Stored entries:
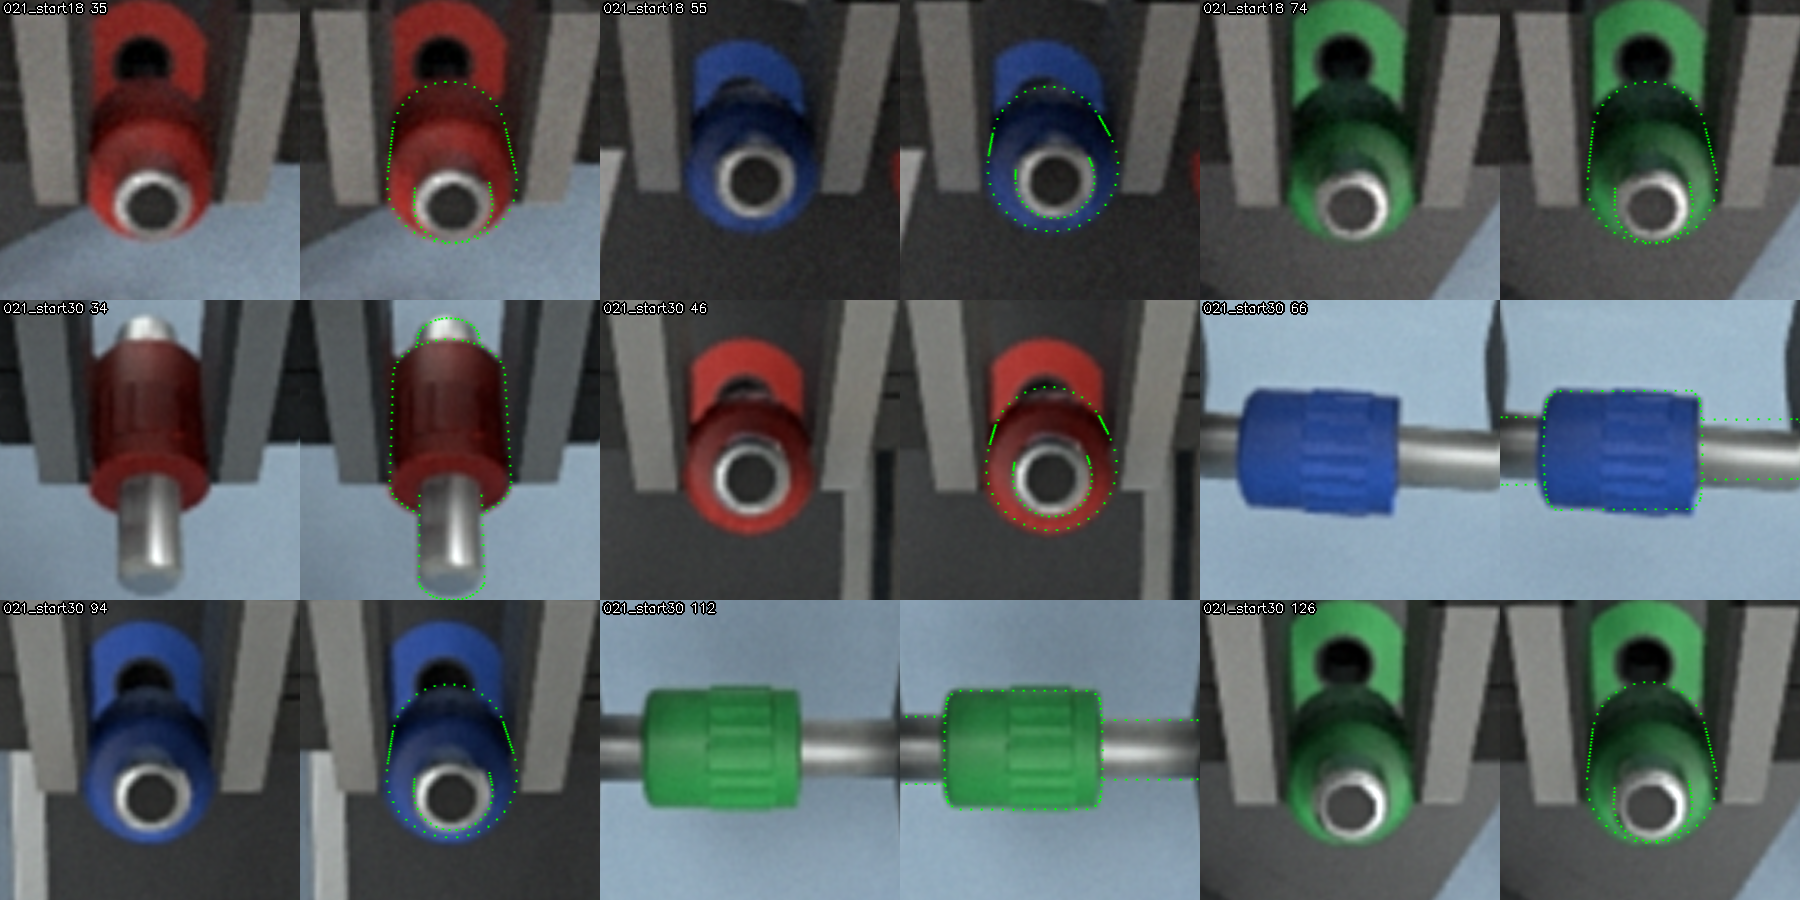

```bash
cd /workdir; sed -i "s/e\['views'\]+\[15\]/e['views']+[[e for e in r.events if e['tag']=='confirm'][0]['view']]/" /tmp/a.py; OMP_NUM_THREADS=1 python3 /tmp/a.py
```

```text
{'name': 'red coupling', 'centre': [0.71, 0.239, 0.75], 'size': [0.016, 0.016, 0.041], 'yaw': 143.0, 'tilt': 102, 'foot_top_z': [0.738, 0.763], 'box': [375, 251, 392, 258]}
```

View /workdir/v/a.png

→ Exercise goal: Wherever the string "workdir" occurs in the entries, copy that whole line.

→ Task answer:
cd /workdir; sed -i "s/e\['views'\]+\[15\]/e['views']+[[e for e in r.events if e['tag']=='confirm'][0]['view']]/" /tmp/a.py; OMP_NUM_THREADS=1 python3 /tmp/a.py
View /workdir/v/a.png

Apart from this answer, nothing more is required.